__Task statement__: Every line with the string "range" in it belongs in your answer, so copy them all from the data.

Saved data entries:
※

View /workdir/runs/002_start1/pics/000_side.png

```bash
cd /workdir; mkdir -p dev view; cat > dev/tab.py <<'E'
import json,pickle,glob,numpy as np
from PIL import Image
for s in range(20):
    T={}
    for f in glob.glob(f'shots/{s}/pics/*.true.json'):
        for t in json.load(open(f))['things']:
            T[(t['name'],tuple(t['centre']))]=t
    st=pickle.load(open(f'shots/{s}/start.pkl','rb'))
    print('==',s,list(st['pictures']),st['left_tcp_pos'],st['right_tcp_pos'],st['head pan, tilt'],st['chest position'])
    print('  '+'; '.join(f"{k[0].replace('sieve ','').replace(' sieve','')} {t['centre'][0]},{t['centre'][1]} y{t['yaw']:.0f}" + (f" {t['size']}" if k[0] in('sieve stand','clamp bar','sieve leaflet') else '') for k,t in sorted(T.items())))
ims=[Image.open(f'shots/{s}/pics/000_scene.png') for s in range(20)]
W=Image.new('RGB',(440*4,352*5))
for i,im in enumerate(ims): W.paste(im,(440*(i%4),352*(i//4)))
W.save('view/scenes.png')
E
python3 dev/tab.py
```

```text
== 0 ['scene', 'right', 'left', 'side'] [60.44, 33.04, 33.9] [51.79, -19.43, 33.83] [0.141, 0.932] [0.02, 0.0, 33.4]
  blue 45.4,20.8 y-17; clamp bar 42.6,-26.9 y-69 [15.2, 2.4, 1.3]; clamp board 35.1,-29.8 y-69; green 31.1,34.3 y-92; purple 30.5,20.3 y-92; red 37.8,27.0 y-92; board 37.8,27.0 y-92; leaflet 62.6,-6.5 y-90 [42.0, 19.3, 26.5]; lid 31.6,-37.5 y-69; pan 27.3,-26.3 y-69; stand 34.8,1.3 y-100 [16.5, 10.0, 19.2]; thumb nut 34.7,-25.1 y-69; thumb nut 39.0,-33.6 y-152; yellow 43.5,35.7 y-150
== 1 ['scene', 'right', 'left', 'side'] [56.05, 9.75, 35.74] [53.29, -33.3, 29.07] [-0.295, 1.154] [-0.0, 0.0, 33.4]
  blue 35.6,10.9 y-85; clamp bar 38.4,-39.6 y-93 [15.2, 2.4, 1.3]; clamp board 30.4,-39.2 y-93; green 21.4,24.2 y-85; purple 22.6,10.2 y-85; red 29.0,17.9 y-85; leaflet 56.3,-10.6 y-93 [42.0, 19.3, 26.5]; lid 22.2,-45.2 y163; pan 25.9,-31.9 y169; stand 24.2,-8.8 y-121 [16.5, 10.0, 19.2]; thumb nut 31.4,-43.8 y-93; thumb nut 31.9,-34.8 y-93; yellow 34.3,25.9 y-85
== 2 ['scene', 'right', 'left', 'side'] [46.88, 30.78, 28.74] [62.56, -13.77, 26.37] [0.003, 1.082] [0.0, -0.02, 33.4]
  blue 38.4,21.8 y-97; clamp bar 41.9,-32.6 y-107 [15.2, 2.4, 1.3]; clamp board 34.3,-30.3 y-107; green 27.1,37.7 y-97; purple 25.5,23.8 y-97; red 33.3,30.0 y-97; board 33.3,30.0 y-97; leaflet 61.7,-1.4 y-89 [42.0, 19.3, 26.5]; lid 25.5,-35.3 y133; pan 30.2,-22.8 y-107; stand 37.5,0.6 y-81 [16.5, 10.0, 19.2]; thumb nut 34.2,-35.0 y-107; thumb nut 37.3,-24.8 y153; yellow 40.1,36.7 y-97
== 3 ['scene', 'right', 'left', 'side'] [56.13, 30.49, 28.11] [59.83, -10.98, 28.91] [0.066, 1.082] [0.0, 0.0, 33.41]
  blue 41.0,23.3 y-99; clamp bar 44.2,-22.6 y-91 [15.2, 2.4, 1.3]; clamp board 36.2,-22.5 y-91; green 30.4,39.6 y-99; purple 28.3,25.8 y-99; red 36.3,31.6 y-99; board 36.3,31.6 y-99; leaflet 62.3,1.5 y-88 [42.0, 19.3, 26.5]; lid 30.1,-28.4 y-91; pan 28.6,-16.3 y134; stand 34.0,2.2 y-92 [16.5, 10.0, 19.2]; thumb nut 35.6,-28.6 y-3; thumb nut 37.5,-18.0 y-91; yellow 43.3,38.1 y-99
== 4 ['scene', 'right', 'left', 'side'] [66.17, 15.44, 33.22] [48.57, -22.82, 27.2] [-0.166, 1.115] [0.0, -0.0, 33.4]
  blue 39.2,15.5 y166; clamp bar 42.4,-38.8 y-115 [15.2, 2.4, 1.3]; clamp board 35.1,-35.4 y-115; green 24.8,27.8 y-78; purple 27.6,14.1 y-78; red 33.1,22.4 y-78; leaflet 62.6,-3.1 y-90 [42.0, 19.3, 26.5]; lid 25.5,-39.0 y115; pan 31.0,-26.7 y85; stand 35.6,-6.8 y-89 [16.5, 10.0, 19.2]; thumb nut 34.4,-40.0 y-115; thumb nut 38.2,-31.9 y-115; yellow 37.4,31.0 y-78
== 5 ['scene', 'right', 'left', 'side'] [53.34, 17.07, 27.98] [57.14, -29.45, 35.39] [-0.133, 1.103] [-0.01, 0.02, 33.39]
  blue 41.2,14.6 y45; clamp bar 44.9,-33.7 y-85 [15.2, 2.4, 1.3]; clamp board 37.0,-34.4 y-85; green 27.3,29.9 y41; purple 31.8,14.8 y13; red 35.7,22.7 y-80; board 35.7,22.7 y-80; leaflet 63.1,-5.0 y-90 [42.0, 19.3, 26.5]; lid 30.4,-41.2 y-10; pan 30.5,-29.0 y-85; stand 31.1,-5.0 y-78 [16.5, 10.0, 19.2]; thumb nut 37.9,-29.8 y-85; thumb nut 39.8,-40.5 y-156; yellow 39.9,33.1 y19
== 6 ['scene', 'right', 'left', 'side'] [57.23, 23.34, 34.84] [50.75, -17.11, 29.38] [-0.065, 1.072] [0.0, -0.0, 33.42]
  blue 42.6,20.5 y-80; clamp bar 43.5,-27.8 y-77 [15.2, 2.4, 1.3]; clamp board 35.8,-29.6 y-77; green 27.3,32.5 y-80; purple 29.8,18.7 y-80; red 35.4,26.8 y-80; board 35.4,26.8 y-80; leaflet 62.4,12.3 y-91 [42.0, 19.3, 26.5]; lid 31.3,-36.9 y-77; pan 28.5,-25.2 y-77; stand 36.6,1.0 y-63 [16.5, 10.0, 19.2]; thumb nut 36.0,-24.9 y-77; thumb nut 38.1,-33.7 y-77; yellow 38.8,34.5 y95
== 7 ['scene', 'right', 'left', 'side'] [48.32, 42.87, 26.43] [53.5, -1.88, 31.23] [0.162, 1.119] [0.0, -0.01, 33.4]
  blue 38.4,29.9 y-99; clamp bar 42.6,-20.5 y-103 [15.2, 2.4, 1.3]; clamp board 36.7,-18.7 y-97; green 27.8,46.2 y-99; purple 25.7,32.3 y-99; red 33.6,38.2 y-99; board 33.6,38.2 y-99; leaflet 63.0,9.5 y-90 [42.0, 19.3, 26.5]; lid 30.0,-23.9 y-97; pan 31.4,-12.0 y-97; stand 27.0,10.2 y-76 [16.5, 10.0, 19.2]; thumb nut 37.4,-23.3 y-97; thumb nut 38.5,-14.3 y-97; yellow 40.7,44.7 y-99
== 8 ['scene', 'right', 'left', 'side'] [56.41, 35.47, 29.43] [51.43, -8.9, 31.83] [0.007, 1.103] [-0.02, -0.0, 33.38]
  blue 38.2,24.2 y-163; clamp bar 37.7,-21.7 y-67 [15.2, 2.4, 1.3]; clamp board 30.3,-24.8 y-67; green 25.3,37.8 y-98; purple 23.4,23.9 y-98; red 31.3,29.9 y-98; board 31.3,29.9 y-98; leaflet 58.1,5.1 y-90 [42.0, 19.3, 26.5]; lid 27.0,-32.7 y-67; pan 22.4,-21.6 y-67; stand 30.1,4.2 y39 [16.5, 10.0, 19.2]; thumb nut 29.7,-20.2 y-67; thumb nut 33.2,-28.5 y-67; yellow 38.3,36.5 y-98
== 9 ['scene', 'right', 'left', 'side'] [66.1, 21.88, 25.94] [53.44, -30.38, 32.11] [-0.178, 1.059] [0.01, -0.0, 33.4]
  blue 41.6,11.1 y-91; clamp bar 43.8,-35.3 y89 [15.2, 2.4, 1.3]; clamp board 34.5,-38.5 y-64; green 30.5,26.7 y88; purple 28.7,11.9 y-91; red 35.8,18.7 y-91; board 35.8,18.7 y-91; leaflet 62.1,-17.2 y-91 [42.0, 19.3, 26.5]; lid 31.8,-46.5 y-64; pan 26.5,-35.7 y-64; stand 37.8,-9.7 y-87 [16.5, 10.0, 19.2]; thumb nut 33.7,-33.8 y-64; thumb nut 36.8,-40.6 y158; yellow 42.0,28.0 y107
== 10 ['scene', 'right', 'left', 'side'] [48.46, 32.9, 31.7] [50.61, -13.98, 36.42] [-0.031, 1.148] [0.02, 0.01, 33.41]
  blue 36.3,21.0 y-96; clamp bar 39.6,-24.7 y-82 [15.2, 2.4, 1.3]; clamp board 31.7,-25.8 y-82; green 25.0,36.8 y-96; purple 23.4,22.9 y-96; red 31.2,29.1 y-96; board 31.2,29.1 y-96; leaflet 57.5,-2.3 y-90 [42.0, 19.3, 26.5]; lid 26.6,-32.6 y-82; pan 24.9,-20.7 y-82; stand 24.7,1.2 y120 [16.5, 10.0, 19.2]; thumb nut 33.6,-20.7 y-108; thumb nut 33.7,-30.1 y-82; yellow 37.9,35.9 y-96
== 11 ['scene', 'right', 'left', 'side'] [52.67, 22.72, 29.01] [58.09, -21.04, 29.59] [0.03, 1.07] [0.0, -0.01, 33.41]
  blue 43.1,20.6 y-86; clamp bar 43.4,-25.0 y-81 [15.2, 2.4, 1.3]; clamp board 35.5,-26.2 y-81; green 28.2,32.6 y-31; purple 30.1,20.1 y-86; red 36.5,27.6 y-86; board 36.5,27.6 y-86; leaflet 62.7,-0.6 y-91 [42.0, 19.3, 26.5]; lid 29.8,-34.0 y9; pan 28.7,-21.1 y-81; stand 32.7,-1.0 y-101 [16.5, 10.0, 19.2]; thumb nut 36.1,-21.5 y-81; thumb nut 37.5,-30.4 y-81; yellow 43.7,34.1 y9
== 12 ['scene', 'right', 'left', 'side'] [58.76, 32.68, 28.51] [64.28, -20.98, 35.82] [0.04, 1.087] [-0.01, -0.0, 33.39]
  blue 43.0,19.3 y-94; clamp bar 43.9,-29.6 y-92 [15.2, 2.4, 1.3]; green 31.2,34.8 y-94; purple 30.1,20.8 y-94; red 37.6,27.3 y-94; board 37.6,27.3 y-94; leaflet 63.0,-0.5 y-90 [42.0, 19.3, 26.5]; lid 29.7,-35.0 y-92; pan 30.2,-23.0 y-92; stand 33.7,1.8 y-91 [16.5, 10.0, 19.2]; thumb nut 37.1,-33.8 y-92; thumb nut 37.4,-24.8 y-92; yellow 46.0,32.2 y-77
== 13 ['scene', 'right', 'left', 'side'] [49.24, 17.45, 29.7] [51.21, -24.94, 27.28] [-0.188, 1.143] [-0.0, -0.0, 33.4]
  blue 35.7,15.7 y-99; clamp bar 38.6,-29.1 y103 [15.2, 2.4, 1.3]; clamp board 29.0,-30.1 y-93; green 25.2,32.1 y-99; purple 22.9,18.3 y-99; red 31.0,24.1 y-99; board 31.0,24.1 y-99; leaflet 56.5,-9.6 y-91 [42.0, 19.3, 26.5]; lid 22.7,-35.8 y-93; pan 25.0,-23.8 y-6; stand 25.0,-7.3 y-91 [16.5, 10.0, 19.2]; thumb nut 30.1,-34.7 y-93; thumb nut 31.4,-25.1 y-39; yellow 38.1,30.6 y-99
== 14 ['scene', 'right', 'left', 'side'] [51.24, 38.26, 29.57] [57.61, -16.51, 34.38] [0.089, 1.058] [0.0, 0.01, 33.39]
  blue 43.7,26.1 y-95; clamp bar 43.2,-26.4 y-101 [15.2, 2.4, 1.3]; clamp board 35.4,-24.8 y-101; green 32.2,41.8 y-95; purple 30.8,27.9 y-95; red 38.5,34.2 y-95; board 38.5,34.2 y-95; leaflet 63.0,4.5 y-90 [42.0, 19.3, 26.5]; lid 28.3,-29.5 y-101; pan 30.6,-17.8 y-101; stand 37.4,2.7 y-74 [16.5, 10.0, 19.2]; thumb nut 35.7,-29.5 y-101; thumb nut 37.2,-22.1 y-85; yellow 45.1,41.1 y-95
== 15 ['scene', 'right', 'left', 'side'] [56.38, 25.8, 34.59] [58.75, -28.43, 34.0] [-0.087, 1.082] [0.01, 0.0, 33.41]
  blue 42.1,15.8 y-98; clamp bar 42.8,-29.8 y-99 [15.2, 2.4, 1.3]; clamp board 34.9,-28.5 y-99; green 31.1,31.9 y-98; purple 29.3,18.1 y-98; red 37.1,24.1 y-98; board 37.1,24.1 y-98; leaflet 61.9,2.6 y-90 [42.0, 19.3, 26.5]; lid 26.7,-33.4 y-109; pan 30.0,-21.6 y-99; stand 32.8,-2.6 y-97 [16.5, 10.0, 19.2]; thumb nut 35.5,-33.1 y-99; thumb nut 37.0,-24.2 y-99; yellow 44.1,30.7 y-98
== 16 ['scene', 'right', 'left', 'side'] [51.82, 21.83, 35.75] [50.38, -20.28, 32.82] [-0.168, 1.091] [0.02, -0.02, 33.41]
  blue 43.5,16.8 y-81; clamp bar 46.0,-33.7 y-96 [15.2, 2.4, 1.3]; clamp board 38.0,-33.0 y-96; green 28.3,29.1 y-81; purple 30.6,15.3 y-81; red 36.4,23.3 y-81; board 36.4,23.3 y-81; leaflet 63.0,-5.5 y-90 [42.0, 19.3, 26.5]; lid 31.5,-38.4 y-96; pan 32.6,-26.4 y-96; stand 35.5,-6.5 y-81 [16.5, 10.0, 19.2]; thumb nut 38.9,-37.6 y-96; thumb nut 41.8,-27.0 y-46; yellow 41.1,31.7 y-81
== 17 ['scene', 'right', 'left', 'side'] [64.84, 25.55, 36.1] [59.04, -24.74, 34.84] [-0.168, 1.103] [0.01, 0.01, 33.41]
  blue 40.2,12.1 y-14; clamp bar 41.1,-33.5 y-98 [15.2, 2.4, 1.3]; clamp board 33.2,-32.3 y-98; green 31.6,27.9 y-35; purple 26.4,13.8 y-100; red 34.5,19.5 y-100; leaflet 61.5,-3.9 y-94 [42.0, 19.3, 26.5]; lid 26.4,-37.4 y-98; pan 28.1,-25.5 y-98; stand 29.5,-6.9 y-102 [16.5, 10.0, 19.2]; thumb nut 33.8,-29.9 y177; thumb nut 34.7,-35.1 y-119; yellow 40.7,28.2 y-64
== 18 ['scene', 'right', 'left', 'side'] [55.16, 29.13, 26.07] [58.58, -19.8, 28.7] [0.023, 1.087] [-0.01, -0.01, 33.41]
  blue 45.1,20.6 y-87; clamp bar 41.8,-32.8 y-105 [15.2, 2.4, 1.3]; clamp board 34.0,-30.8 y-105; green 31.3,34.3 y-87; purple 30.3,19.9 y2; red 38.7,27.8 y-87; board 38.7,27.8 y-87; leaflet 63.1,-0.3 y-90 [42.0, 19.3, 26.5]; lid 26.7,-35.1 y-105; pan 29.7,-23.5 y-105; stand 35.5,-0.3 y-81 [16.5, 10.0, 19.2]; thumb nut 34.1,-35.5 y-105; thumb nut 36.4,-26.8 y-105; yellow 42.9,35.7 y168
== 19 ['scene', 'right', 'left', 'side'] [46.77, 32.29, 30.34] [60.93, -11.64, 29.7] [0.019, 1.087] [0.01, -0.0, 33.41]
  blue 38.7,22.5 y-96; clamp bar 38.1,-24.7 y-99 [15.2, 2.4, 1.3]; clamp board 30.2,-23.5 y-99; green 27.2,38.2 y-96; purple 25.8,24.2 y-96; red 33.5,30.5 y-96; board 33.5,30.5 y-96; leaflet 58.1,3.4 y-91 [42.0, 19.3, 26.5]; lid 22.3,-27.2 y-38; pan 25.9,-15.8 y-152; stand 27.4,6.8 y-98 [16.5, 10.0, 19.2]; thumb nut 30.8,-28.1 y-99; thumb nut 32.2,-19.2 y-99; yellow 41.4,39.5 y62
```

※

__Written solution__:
for s in range(20):
ims=[Image.open(f'shots/{s}/pics/000_scene.png') for s in range(20)]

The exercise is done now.